Примерно в это же время в моем сознании возник еще один тут же распавшийся на слова иероглиф, возникла еще одна интуиция о предстоящей мне взрослой жизни, и эта интуиция породила новую формулу: «Он им служил верой и правдой. Он получил в награду пинок». Эти слова также сопрягались с мелодией, но рисунок ее уже не был столь четко и прозрачно символичным, как в первой формуле, что, безусловно, свидетельствовало об истощении и ослаблении иероглифической энергии моего сознания. И все же в новой формуле мне открылась не менее важная истина о предстоящей мне жизни. Мне открылось, что жизнь — это не только накатывание горки со вполне предсказуемым концом, ибо сказать так значило сказать только половину правды.
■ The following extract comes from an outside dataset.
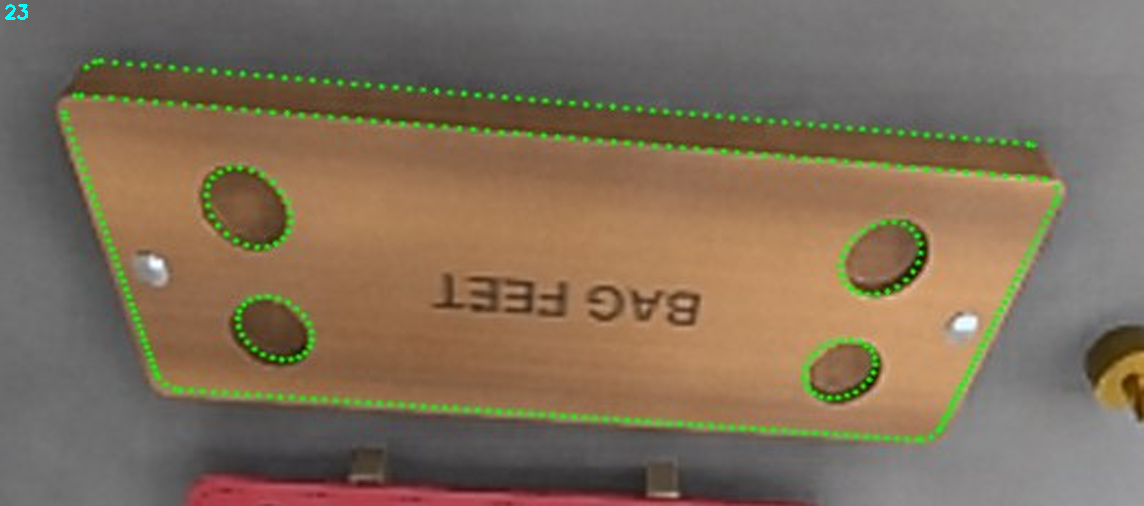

Другая и, может быть, гораздо более важная половина правды заключалась в том, что жизнь непременно должна быть связана с неким несправедливым притеснением — во всяком случае если эта жизнь ориентирована на служение какому–то идеалу, причем служению именно «верой и правдой». Уже тогда я ощутил, что эта истина имеет силу непреложного закона, и гораздо более зрелую формулировку этого закона много, много позже я обнаружил в стихах Заболоцкого:

Коль музыки коснешься чутким ухом,
Разрушится твой дом.
И, ревностный к наукам,
Над нами посмеется ученик.

Но это действительно было много позже, а тогда, на пороге отрочества, я сам сформулировал этот закон, если и не так зрело, то достаточно выразительно, и, сформулировав его, я постоянно находил подтверждение его действенности в том, что видел и слышал. «Вот и все: сломалась моя старая шарманка», — горестно говорил папа Карло в кинофильме «Золотой ключик», и эти слова звучали для меня, как следствие какой–то изначальной, неизбывной несправедливости. «Горько было Мичурину» — читал я в «Родной речи», и в этой фразе пульсировало то же ощущение несправедливого утеснения. Но у всего этого была и оборотная сторона. Ведь если бы не сломалась старая шарманка, то папа Карло никогда бы не выстругал себе Буратино. А чувство горечи, испытываемое Мичуриным, было всего лишь необходимым противовесом сладости фруктов и плодов, появлявшихся на свет в результате его селекционной деятельности. Поэтому я, скорее всего, лукавлю, когда пишу сейчас о том, что мне открылась истина или о том, что я сформулировал закон. Слова «Он им служил верой и правдой. Он получил в награду пинок» представляют собой не столько формулу, сколько выражают подспудное желание некоего несправедливого, но сладостного страдания. Мне хотелось сладостно пострадать. Мне хотелось пострадать вплоть до смерти. Мне хотелось умереть, для того чтобы все узнали, какой я хороший. Но тут нужно упомянуть о некоторых специфических аспектах моего отношения к смерти в те годы моего детства, когда наша семья жила на Новослободской улице.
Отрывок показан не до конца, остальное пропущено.